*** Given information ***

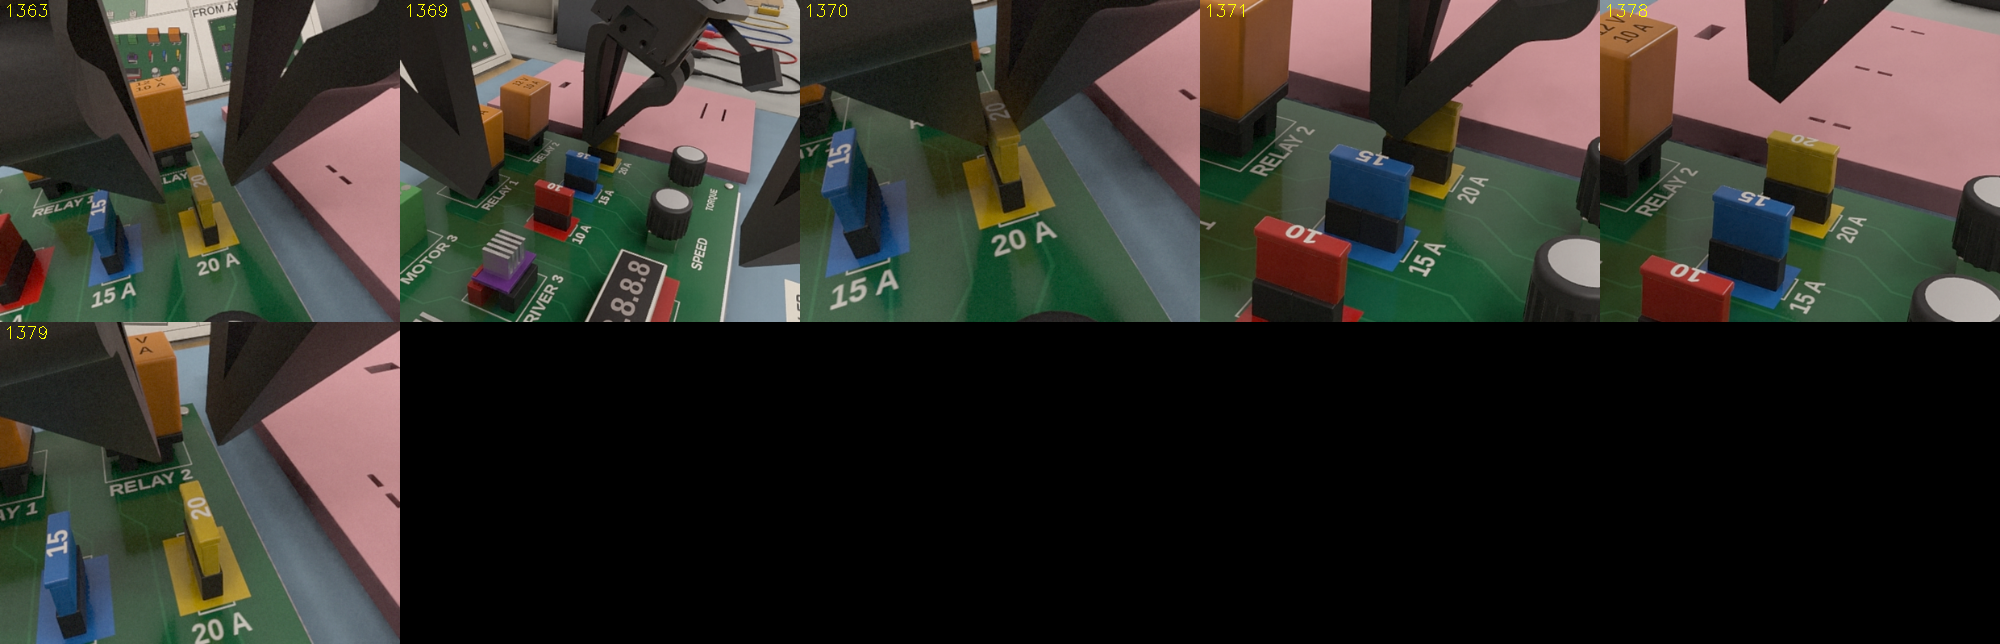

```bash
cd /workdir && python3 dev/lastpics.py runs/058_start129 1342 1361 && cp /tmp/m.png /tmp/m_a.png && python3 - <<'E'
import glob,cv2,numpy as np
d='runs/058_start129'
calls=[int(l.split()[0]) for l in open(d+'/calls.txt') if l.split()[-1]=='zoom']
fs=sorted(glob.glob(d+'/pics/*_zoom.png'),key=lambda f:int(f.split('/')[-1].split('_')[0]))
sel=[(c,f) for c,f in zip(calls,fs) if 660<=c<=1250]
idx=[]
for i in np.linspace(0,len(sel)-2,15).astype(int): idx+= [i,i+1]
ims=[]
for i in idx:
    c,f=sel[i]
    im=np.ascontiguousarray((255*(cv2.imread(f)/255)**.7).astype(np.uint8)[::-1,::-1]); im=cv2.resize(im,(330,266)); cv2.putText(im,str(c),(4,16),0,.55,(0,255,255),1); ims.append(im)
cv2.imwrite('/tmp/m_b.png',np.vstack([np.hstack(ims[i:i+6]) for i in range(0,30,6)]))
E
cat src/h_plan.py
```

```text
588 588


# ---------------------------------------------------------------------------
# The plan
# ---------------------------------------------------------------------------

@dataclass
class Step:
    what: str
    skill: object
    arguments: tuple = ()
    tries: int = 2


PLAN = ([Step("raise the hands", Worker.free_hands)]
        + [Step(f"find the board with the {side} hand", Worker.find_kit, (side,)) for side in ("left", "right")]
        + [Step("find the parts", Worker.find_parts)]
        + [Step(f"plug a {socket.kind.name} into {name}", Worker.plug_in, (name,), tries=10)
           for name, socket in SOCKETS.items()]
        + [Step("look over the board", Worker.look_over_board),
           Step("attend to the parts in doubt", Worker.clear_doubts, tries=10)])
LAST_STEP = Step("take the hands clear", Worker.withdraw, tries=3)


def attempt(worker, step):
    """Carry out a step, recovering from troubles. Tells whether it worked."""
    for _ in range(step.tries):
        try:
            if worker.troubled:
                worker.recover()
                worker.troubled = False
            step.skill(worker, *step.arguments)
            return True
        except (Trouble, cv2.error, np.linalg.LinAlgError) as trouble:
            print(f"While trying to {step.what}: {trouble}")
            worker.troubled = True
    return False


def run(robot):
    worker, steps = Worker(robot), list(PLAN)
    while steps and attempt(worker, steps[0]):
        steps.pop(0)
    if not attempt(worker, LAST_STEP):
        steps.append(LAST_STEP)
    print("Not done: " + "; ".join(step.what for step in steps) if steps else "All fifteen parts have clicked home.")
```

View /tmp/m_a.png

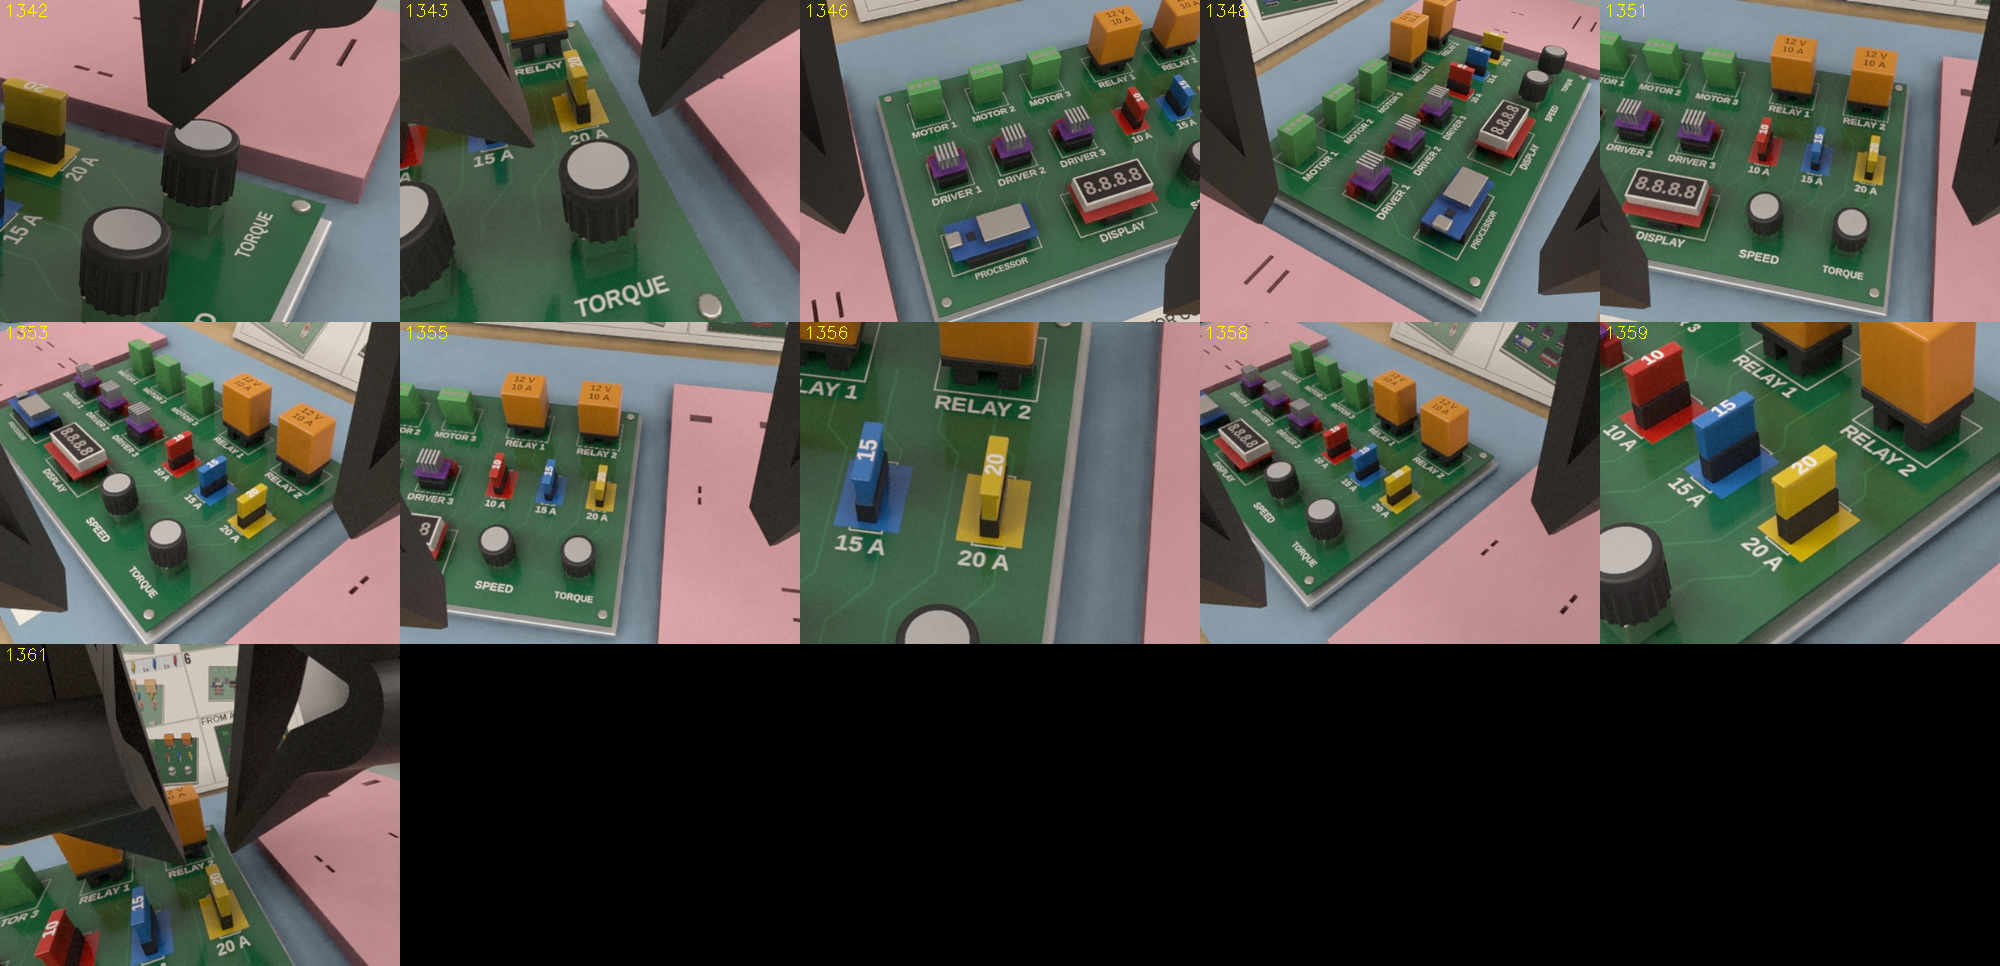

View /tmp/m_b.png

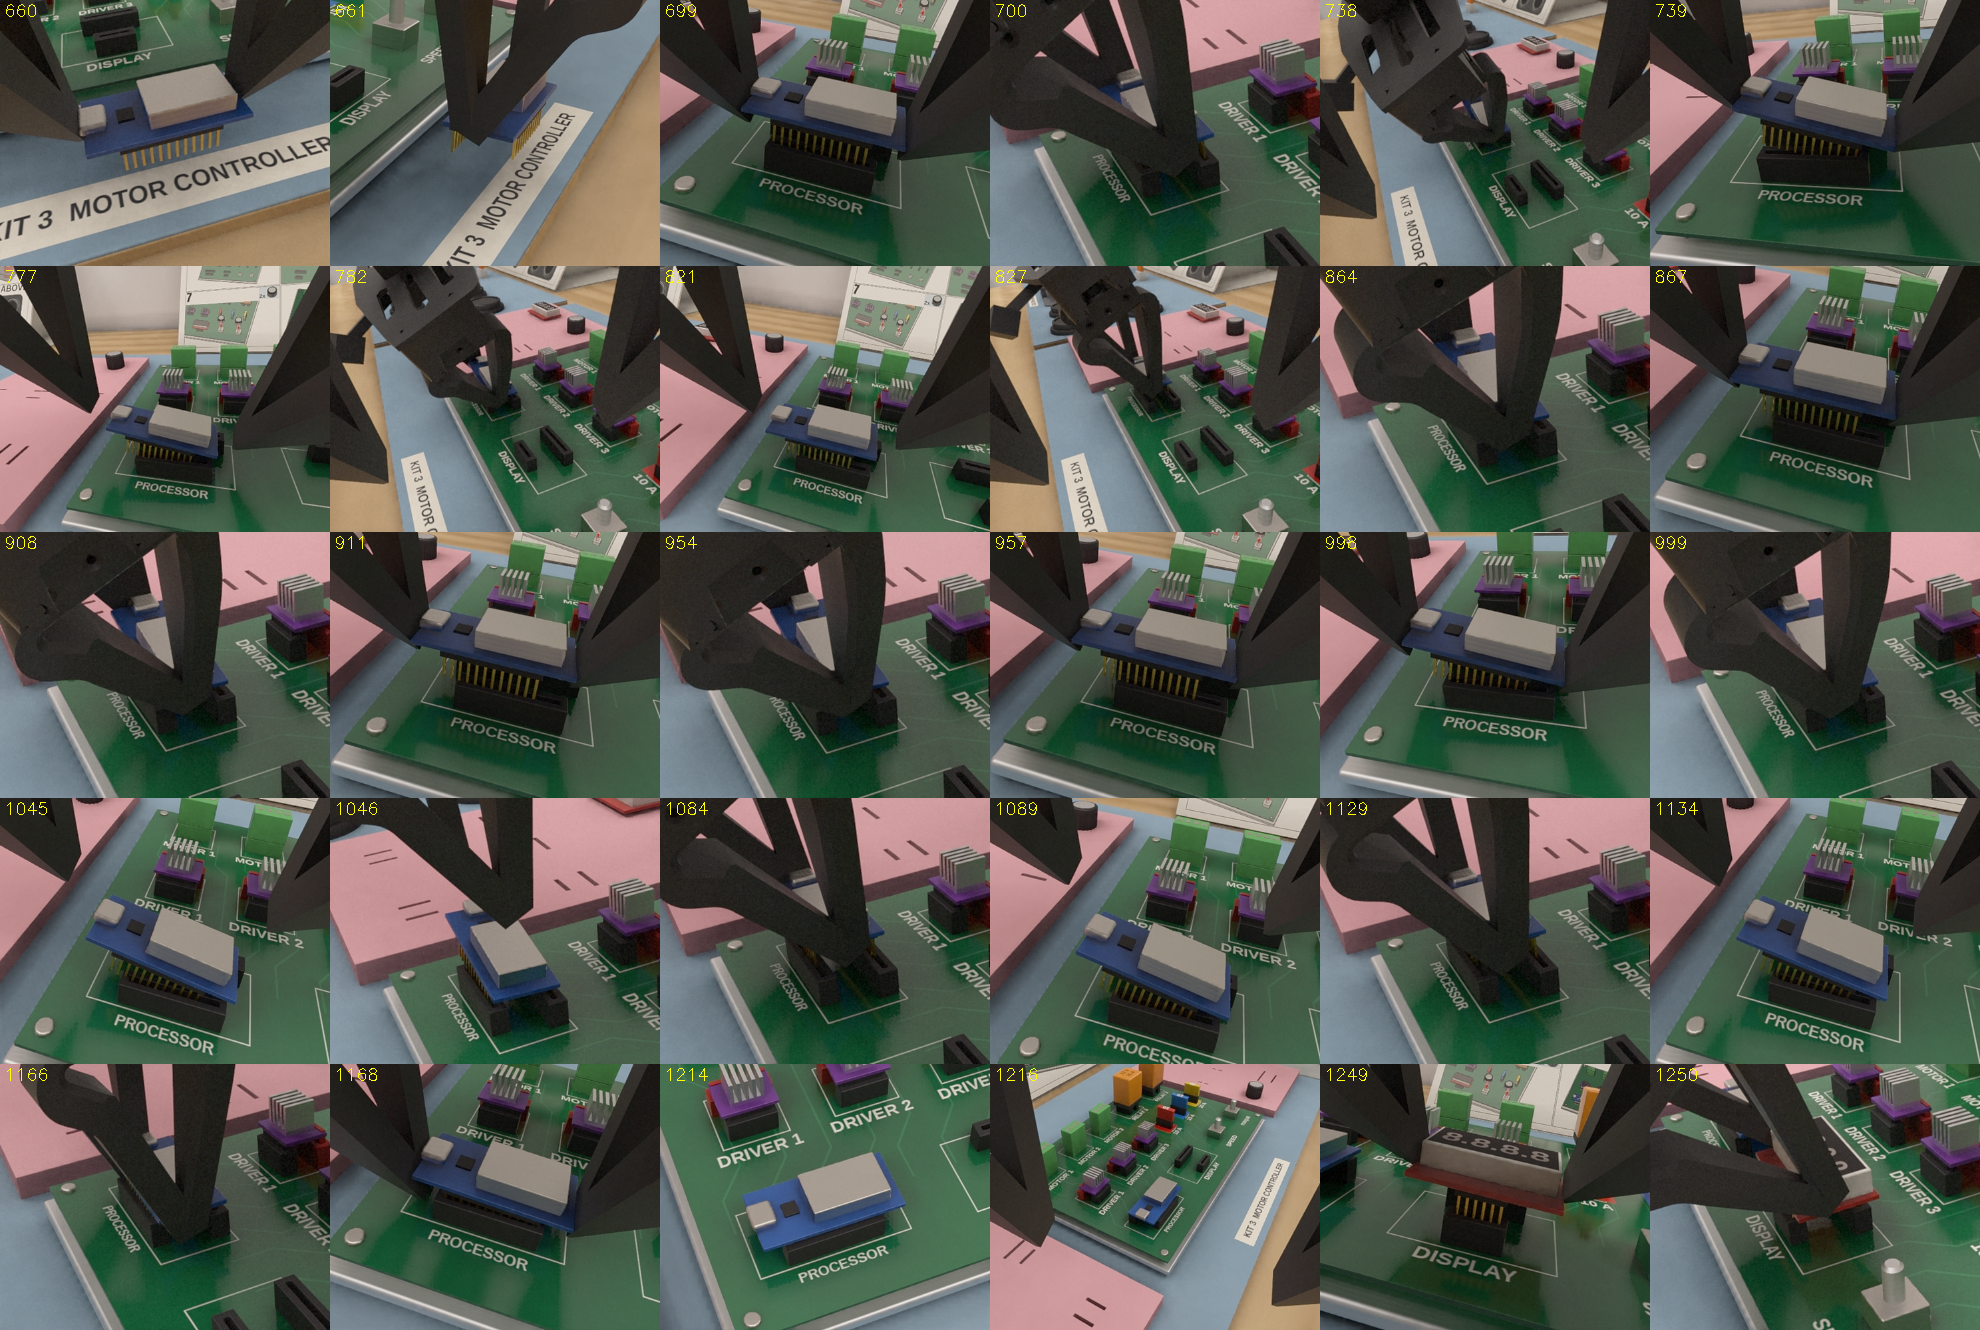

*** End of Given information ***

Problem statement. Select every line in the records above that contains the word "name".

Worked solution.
        + [Step(f"plug a {socket.kind.name} into {name}", Worker.plug_in, (name,), tries=10)
           for name, socket in SOCKETS.items()]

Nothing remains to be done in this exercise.